貴乃花親方と相撲協会“解釈の違い”判明で混迷

2017年12月14日 16時30分

報道陣に囲まれた鏡山理事は不機嫌そうに貴乃花部屋を後にした

 日本相撲協会と貴乃花親方(45=元横綱)の対立が泥沼化している。元横綱日馬富士(33)が幕内貴ノ岩(27=貴乃花)に対する傷害容疑で書類送検された問題で、相撲協会の危機管理部長の鏡山理事(59=元関脇多賀竜)は13日午後2時過ぎ、東京・江東区の貴乃花部屋を訪問。インターホンを3度押しても応答がなかったため、郵便受けに文書を投函して引き揚げた。

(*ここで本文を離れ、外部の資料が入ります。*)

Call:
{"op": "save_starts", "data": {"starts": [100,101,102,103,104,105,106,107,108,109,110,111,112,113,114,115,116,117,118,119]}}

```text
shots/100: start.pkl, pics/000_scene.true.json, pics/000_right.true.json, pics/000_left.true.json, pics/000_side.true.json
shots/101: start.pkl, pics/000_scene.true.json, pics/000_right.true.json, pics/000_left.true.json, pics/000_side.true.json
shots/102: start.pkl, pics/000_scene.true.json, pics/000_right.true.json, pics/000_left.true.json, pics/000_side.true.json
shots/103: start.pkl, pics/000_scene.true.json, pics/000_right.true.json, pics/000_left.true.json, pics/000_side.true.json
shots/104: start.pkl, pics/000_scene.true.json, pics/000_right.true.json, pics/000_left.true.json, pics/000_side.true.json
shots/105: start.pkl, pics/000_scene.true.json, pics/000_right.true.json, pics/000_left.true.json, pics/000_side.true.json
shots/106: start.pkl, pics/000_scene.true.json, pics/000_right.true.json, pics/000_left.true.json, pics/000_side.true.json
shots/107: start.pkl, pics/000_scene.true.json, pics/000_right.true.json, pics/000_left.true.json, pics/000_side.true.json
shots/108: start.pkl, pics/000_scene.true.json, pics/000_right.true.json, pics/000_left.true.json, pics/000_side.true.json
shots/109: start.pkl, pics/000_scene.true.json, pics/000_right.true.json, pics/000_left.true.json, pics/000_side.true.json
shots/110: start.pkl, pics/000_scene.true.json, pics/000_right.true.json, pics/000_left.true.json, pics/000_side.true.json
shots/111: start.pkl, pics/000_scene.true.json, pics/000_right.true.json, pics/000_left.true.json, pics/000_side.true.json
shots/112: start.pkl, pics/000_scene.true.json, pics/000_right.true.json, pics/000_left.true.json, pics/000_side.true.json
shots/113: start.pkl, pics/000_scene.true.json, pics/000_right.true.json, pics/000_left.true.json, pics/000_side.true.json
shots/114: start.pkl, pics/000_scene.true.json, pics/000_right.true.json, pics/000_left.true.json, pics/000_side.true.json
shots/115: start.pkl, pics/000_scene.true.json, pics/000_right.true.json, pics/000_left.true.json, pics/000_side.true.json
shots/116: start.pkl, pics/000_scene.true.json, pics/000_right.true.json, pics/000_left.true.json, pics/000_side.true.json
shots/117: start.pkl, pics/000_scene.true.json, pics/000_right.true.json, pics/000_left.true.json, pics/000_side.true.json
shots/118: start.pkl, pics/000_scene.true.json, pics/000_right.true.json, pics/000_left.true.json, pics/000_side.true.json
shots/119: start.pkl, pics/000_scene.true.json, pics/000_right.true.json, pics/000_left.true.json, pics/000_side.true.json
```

 協会側は13日に貴ノ岩への事情聴取を行うことを2日前の11日に貴乃花部屋に書面で通達していた。しかし、協会が設定した時間までに貴ノ岩は現れず、すっぽかされた格好。鏡山理事は「今日が貴ノ岩の聴取の日だったので(貴ノ岩が来るのを)待っていた。来ないということは意思表示でしょう」と不満をあらわにした。

 この日に投函した書面では、貴乃花親方に貴ノ岩の現在の状況や病状を回答するように求めたという。危機管理委の高野利雄委員長(元名古屋高検検事長)は11月30日の理事会で、警察の捜査終了(書類送検)の時点で貴乃花親方が協会の聴取に協力する意向を示したと説明していた。一方で、貴乃花親方は検察による処分が出るまでは協力しない意向を12日に文書で協会側に伝達。両者の“解釈”の違いが明らかになった。

 ただ、貴乃花親方が検察の処分後に本当に協力するかどうかも、現時点では不透明だ。角界関係者の間には「素直に協力するとは思えない。また別の理由をつけて断るのでは」との見方もある。いずれにせよ、20日に予定されている理事会で今回の暴行問題の最終報告を取りまとめることは困難な状況となっている。

 今度の理事会では日馬富士の師匠の伊勢ヶ浜親方(57=元横綱旭富士)の監督責任や、巡業部長である貴乃花親方が秋巡業中に起きた暴行事件を協会に報告しなかった点などについて、処分が下される可能性もあるが…。一連の騒動の最終的な着地点は見えないままだ。